De acordo com a primeira denúncia, em 3 de julho de 2025, o investigado compareceu ao prédio onde a vítima residia, em Torres, fez ameaças e arremessou pedras, quebrando vidraças. Ele teria dito que mataria a vítima e qualquer homem que encontrasse com ela. A segunda denúncia trata de violência psicológica, com sucessivos episódios de humilhação. A terceira inclui descumprimento de medidas protetivas, perseguição (stalking) e novo episódio de violência psicológica.
O promotor de Justiça Márcio Roberto Silva de Carvalho destacou: “A repercussão pública ocorreu agora em razão das manifestações e denúncias divulgadas nas redes sociais. Contudo, é importante destacar que o Ministério Público já vinha atuando no caso desde o momento em que tomou conhecimento dos fatos.”
Relatos de Vítimas e Mobilização
Michele Duarte descreveu o início do relacionamento como promissor: “Ele abria a porta do carro, que nunca ninguém abriu pra mim, era gentil, educadíssimo. De uma elegância que você dizia assim: é o príncipe dos meus sonhos.” No entanto, rapidamente a relação se transformou em violência. “Ele destruiu meu rosto. […] Eu olhei meu corpo cheio de marca, de hematomas. Todo doído, todo”, relatou.
Após o término, Michele criou uma página no Instagram chamada “Verdade Seja Dita”, que passou a reunir dezenas de relatos de mulheres que afirmam ter se relacionado com o mesmo homem. Juliana Roig, irmã de Vinicius, apoiou a iniciativa: “A gente nunca imaginou que as coisas fossem tomar essa proporção, porque começaram a surgir dezenas de mulheres com relatos brutais, muito impactantes.”
Em Porto Alegre, o Ministério Público acolheu as vítimas por meio do Espaço Bem-Me-Quer. Carla Frós, coordenadora da Central de Atendimento às Vítimas do MPRS, afirmou que algumas mulheres relataram episódios ocorridos há décadas, decidindo denunciar após a mobilização: “Nós temos vítimas que, a partir dessa primeira denúncia, a partir da criação dessa página, conseguiram então denunciar e fazer a ocorrência.”

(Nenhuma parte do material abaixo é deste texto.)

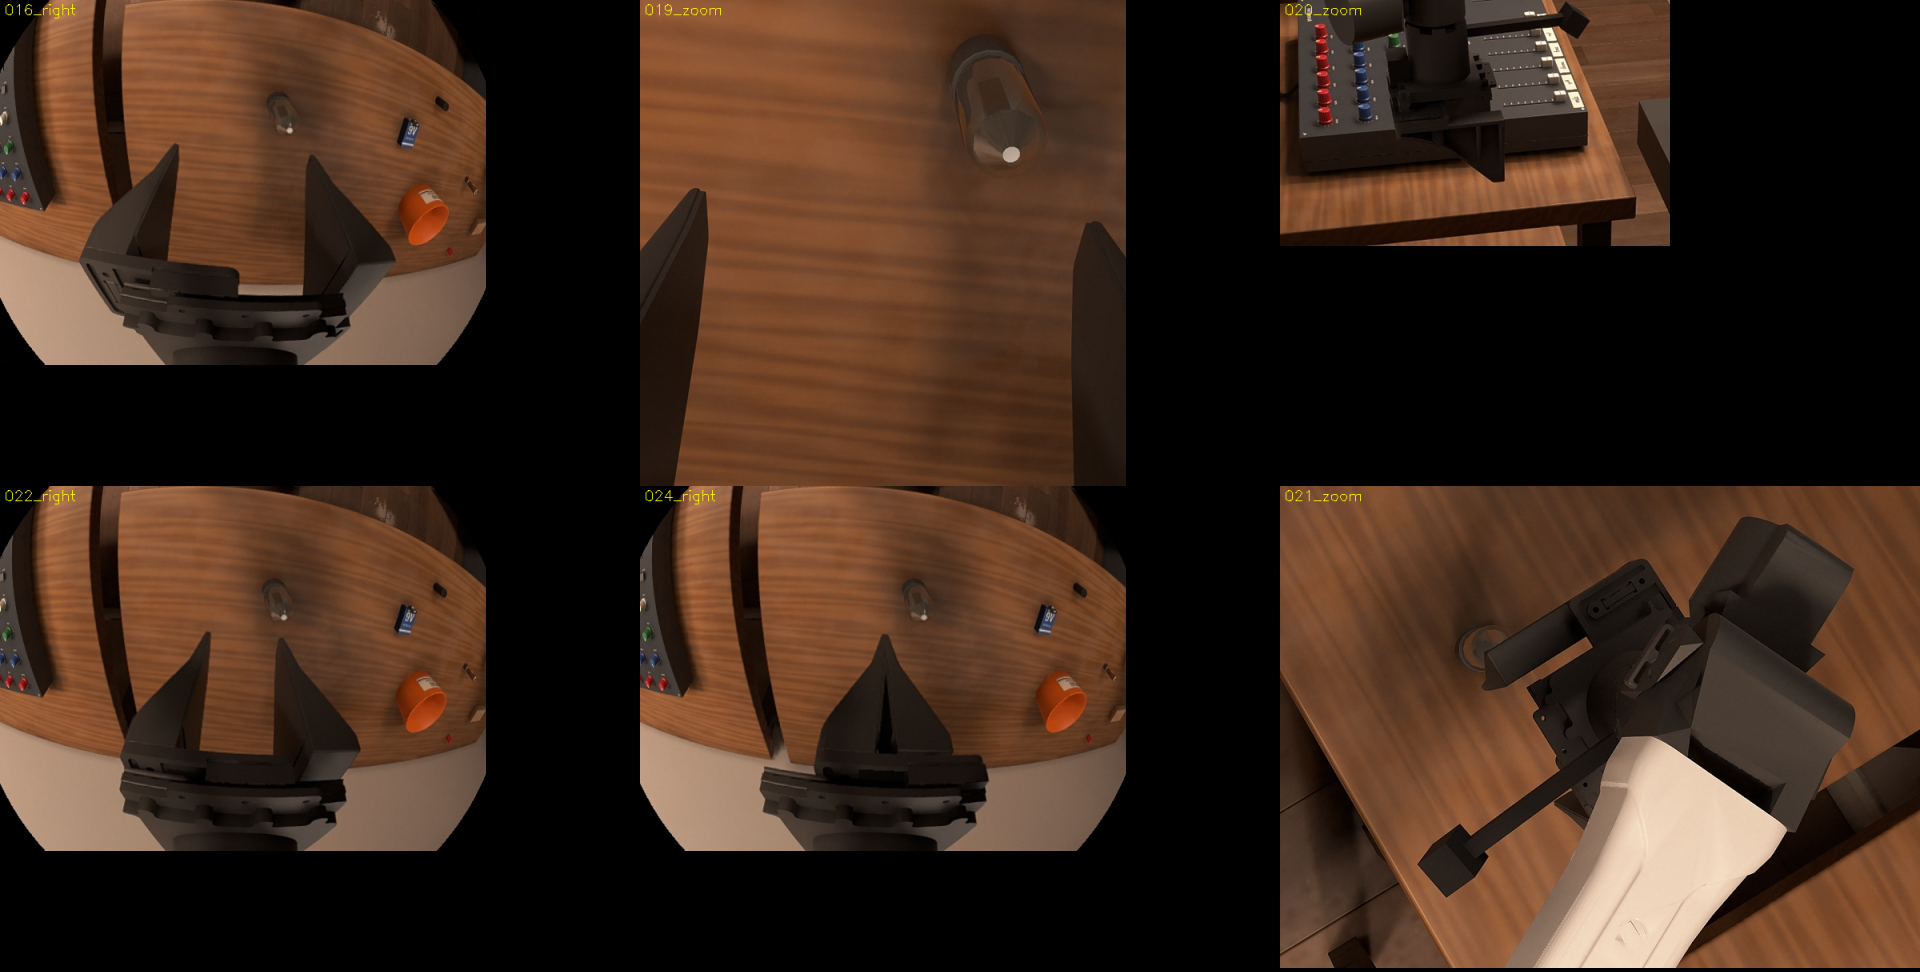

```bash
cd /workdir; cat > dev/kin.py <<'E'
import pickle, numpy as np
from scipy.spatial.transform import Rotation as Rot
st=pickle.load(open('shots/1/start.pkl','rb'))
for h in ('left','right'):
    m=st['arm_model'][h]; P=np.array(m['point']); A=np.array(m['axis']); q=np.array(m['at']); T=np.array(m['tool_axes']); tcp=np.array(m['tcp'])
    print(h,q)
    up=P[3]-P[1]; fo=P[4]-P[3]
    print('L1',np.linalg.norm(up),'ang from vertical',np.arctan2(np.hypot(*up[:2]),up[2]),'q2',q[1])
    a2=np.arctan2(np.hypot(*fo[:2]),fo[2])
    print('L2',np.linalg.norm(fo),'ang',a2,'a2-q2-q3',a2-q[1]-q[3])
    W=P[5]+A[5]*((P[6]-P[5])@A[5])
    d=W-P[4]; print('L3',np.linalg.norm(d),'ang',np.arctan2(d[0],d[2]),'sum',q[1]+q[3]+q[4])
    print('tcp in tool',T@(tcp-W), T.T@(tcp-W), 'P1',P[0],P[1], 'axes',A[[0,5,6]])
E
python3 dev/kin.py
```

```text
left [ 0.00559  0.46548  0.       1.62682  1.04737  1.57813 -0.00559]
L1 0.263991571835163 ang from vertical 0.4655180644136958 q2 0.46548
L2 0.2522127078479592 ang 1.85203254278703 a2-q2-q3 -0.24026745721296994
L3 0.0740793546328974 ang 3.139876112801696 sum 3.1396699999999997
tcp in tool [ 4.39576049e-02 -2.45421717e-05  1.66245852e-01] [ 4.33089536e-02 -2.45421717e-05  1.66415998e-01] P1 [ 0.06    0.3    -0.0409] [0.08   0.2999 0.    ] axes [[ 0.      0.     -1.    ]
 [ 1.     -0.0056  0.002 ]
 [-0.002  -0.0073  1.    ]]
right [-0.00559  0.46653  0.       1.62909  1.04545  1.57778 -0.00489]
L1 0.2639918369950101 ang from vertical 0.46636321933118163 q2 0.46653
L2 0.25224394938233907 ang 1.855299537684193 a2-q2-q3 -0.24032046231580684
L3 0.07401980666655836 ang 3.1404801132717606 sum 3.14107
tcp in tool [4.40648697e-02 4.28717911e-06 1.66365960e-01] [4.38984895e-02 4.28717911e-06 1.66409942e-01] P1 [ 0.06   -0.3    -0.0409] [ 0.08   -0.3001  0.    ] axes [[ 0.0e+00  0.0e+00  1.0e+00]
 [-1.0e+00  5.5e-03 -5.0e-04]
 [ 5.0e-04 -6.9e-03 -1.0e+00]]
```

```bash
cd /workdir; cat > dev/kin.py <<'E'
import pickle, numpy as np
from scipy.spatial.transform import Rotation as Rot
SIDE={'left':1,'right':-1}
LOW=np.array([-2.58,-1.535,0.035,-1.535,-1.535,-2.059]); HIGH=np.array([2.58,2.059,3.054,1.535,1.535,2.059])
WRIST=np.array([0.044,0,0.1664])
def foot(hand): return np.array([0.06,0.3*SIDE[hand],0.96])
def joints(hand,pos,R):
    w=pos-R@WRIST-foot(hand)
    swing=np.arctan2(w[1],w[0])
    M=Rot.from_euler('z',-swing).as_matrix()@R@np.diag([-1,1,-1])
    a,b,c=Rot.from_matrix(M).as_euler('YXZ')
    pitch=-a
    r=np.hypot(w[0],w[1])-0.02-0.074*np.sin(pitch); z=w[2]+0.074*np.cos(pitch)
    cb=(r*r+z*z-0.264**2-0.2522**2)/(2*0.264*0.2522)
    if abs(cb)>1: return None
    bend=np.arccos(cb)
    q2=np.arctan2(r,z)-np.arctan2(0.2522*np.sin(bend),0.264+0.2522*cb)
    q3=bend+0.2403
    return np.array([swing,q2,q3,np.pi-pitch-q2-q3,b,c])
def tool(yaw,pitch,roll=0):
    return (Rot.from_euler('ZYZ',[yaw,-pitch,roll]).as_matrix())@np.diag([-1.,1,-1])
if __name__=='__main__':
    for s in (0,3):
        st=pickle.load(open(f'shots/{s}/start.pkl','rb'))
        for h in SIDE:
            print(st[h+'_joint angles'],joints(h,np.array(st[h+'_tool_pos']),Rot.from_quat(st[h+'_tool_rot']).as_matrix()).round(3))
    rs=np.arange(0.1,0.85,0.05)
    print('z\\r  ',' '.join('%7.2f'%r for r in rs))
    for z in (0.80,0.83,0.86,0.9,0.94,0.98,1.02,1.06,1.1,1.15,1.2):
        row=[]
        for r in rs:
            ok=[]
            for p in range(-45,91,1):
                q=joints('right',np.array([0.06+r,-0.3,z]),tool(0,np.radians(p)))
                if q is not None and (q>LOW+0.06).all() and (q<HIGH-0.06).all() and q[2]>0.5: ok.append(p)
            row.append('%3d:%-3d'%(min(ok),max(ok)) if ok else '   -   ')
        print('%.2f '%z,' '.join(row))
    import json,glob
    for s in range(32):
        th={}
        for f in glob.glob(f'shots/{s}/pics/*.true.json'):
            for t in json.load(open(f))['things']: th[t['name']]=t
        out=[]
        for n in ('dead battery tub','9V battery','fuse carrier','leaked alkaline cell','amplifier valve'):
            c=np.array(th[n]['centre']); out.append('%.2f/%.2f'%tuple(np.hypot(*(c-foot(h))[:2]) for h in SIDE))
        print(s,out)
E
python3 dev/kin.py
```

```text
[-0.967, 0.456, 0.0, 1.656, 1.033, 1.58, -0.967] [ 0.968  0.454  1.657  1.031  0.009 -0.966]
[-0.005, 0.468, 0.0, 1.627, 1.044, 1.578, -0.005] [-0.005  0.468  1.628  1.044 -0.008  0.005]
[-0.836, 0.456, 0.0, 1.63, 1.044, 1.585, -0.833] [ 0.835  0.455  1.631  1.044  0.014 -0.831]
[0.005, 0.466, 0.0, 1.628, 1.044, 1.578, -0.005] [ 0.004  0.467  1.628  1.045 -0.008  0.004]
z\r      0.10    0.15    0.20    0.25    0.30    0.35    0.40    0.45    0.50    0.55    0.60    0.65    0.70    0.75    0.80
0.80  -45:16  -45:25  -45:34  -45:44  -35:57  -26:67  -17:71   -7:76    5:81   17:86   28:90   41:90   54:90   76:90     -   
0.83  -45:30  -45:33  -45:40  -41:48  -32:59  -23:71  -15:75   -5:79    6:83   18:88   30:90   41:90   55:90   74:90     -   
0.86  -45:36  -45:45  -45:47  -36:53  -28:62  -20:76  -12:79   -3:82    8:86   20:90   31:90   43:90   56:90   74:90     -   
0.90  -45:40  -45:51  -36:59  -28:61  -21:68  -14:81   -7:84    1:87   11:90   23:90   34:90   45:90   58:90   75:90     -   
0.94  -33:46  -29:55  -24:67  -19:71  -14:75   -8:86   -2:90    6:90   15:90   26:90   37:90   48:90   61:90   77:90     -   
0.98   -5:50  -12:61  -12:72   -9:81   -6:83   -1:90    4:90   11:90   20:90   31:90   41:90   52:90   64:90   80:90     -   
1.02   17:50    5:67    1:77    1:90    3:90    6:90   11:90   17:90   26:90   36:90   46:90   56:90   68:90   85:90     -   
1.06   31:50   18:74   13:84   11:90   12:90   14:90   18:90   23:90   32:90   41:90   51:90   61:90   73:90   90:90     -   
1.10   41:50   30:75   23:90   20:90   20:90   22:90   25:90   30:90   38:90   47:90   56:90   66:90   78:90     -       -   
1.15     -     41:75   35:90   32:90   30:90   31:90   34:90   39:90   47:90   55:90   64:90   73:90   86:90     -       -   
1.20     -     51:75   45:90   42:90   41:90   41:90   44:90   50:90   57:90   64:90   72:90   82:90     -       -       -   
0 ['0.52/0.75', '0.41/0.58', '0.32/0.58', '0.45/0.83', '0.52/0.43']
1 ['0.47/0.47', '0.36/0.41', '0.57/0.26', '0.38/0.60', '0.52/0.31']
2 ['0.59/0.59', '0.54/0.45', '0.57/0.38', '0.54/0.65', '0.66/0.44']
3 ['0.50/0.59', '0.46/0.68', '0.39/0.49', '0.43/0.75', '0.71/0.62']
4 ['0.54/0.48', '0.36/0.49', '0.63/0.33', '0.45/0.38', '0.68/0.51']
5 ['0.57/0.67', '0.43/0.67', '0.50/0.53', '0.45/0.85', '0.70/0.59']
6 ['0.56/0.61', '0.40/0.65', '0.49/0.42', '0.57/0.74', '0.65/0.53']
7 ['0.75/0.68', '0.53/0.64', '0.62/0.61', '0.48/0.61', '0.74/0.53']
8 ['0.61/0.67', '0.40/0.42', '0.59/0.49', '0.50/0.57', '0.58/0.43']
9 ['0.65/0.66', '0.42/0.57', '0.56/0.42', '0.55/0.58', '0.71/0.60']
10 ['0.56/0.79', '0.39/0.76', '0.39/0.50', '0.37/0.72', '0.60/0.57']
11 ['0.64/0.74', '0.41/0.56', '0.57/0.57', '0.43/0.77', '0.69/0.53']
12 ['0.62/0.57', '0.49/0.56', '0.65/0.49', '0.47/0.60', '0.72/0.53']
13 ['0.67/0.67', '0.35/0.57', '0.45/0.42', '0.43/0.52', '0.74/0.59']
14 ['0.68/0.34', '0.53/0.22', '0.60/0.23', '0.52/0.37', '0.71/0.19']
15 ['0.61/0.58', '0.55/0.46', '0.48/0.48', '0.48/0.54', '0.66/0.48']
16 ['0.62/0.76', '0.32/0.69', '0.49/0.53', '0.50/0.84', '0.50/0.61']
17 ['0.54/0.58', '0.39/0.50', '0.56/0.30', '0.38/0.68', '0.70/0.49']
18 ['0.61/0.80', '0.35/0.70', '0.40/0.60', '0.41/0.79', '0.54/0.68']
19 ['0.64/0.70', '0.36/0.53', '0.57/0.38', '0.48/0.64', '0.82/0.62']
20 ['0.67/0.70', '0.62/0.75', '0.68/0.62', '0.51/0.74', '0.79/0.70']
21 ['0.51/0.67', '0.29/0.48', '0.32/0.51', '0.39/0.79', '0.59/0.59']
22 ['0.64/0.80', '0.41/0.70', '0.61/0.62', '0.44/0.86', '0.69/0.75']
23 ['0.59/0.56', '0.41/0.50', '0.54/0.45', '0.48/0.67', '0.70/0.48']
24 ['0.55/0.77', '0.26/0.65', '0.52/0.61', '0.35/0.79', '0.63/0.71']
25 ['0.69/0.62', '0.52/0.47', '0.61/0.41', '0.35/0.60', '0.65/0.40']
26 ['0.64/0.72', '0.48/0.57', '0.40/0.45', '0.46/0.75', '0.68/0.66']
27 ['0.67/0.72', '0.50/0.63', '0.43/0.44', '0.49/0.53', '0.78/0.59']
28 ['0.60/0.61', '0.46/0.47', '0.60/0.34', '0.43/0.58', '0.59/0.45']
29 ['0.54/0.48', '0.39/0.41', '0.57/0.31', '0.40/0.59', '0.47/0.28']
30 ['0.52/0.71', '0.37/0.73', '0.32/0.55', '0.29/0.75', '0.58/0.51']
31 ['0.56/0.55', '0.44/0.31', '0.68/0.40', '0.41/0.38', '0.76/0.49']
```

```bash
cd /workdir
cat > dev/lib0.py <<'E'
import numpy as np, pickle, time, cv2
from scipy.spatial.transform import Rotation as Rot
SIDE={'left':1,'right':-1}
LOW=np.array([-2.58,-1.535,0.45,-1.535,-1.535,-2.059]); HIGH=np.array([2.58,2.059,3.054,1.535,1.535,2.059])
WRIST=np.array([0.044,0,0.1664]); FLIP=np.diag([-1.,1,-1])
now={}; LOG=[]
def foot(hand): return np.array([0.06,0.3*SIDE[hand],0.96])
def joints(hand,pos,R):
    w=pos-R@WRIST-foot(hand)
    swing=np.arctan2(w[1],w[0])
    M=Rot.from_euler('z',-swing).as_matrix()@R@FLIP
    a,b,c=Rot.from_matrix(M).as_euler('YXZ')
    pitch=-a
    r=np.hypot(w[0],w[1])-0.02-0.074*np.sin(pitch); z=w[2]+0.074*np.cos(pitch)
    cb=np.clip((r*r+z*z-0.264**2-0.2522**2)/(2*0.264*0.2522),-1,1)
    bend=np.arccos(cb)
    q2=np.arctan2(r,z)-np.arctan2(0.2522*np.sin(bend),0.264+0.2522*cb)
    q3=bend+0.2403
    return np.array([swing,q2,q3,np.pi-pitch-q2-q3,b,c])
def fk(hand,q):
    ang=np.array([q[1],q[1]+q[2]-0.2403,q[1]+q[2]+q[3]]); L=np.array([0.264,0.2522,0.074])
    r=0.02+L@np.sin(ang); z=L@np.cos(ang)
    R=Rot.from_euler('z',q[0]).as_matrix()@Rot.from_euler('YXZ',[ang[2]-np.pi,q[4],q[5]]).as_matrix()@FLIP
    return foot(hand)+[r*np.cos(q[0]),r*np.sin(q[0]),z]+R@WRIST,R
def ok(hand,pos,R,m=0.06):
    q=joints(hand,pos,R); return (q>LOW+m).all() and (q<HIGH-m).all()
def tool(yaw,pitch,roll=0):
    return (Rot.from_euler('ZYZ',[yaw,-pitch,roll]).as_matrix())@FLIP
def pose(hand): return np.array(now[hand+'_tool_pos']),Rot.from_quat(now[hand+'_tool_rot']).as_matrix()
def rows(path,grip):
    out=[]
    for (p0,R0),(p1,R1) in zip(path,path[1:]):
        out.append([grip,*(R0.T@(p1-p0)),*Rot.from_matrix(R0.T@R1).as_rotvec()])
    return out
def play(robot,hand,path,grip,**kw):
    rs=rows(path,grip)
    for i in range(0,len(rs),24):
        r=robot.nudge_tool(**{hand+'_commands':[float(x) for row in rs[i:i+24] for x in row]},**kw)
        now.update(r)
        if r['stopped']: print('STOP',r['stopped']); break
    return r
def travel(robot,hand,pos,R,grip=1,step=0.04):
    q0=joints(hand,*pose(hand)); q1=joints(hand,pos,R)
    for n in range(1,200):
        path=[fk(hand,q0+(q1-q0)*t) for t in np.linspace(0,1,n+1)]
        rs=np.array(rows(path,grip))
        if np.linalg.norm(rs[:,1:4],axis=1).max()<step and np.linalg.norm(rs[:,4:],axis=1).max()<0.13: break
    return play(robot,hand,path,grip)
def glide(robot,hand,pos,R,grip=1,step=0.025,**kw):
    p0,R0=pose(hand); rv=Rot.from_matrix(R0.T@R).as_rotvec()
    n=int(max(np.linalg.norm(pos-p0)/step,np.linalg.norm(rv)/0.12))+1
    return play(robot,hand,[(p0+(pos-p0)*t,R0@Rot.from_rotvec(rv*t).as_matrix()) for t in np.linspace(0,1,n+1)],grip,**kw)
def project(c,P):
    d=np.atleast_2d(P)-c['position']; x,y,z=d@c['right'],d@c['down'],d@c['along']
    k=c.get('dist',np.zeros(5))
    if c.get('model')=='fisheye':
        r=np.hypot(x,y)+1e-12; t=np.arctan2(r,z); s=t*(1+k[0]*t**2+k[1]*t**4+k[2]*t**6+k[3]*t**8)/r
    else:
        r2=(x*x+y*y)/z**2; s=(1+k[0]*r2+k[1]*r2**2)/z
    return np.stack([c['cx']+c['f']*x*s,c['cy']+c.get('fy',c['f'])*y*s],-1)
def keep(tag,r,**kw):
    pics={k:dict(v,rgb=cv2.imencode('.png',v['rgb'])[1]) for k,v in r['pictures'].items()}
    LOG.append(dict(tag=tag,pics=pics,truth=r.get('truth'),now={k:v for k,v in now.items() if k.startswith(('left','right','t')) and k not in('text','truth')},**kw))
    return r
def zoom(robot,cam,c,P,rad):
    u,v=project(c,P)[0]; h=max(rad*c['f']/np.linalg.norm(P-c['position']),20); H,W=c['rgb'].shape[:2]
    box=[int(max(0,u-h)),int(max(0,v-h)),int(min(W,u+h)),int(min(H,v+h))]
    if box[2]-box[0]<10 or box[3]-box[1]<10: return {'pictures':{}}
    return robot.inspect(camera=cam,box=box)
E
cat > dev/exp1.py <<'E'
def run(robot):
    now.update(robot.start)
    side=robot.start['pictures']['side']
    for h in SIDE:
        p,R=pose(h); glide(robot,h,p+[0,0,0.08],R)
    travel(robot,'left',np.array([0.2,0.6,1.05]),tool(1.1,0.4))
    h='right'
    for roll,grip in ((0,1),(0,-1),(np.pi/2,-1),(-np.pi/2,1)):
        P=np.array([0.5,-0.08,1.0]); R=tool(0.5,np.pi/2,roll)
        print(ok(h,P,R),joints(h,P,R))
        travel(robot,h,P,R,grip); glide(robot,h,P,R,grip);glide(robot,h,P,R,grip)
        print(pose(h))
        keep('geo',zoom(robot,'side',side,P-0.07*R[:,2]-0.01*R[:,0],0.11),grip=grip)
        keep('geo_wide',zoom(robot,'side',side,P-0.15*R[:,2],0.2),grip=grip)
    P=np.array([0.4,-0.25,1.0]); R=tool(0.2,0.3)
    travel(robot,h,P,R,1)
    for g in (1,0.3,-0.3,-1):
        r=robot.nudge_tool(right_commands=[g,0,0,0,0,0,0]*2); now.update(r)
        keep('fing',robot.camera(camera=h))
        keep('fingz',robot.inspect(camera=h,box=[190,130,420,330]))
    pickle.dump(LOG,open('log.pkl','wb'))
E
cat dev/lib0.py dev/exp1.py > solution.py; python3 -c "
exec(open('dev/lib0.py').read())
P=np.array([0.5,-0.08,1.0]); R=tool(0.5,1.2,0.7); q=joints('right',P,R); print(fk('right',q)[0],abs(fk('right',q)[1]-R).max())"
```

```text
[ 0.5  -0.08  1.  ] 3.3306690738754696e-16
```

Investigação e Contestação
A Polícia Civil registrou 19 ocorrências nos últimos dois anos em que Vinicius aparece como suspeito, em cidades como Torres, Novo Hamburgo, Sapucaia do Sul e Cachoeirinha. O delegado Marcos Veloso, responsável pela investigação de suspeita de estupro contra a última ex-companheira, afirma: “A gente precisa acolher essas vítimas da melhor maneira possível pra que elas relembrem essas histórias muito pesadas para elas, mas que a gente precisa fazer algumas perguntas para fazer a devida instauração dos inquéritos policiais.”
O Ministério Público levantou mais de 20 vítimas até o momento, considerando tanto os relatos da página quanto registros anteriores. Vinicius Roig, por sua vez, publicou um texto nas redes sociais reconhecendo que “existem acontecimentos que precisam ser enfrentados com seriedade”, mas afirmou que muitas informações “não correspondem à realidade, apresentam distorções ou foram retiradas de contexto”. Ele também registrou ocorrência contra as mulheres por calúnia e tentou retirar a página do ar judicialmente, pedido negado pela Justiça. A juíza afirmou na decisão que as manifestações “não foram produzidas no vácuo” e que há “substrato fático concreto”.
Michele, que possui medida protetiva contra Vinicius, espera que os relatos tenham consequência: “Não imaginava parar nas redes. Mas, já que parou, quero justiça. Quero que a Justiça cumpra o papel dela.” Juliana Roig reforça: “A gente não pensa em vingança. A gente pensa em justiça. Porque isso tem que ser parado.” As investigações continuam, e o Ministério Público acompanha os novos relatos.